Biblioteche e reti civiche: un'alleanza per la libertà

Contenuto principale dell'articolo

Claudio Leombroni
Igino Poggiali


The library has long lost its institutional aura as a result of the spread of information technologies, the stratification of information and knowledge contents into levels which libraries have not included in their operating horizons and the proliferation of information services, established by legislative provisions (Public Relations Offices) or to respond to the demand, unfortunately unsatisfied by traditional library services, to manage information of a broad range of origin and type. Against a backdrop of cuts in social and infrastructure spending, local councils are finding it increasingly difficult to justify the operating budget for a library service which confines itself to managing its few "traditional" functions, which appear increasingly marginal in this context of technological progress.

The library therefore faces the perennial risk of ignoring or underevaluating the external reality, and thus remaining on the sidelines of those processes being experienced by the most dynamic elements of society and the economy. The upshot is that the library is "not visible", nor considered as of strategic value by those groups which represent the most important social interests. Moreover, the free, conscious, independent and critical citizen is both a problem and need for libraries. A problem as he engenders complex and new questions and a need in that the quality of libraries' impact on the social and cultural environment derives from a process where the role of the user and the level of his capacity to make use of information resources condition the envisaged result of investments in libraries.

Civic networks, which made their debut in Italy in 1995, threaten to further push libraries to the sidelines of the information access strategies developed by local authorities. Public libraries should therefore promote themselves as "pivots" of civic networks, not only by participating in the planning of the information contents and organisation of the service, but also, and above all, by acting as a sort of "civil bulwark", in other words ensuring that civic networks are opportunities for freedom, enrichment of knowledge and do not become mere electronic bulletin boards made available by the authorities which financed them. The latter function is crucial but necessary as it inserts itself in that very delicate and much-debated relation between democracy, "cyberspace civilisation" and information technology and, at the same time, embodies the profound sense of the librarian profession's ethics for civil society and librarians themselves.

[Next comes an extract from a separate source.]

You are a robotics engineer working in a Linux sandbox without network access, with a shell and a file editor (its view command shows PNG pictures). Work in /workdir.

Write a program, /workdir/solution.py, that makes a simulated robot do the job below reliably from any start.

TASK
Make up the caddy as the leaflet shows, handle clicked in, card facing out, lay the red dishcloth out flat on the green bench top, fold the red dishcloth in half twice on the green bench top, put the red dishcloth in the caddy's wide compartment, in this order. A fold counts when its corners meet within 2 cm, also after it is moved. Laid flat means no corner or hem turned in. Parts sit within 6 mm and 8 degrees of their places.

It is worth noting that the libraries which were first included or were protagonists of the civic networking projects in the United States were those which were particularly responsive to the concept of the library as a bulwark of freedom of access to information. This took place in a country where the consciousness of intellectuals and of the strong social groups to the defence and extension of civil liberties has an importance which is almost unknown not only in Italy, but also in most European countries.

Libraries and civil rights movements constitute an effective structure for rebuffing the underlying authoritarian entropy inherent in technology. As the arrangement of the technological infrastructures for information management is rapidly conforming to the model already in existence in the United States, the lack of such consciousness on the part of Italian libraries exposes us, first and foremost as citizens, to very serious risks as regards the defence of civil rights. The Italian Library Association (AIB) should therefore equip itself to play an appropriate role in this respect.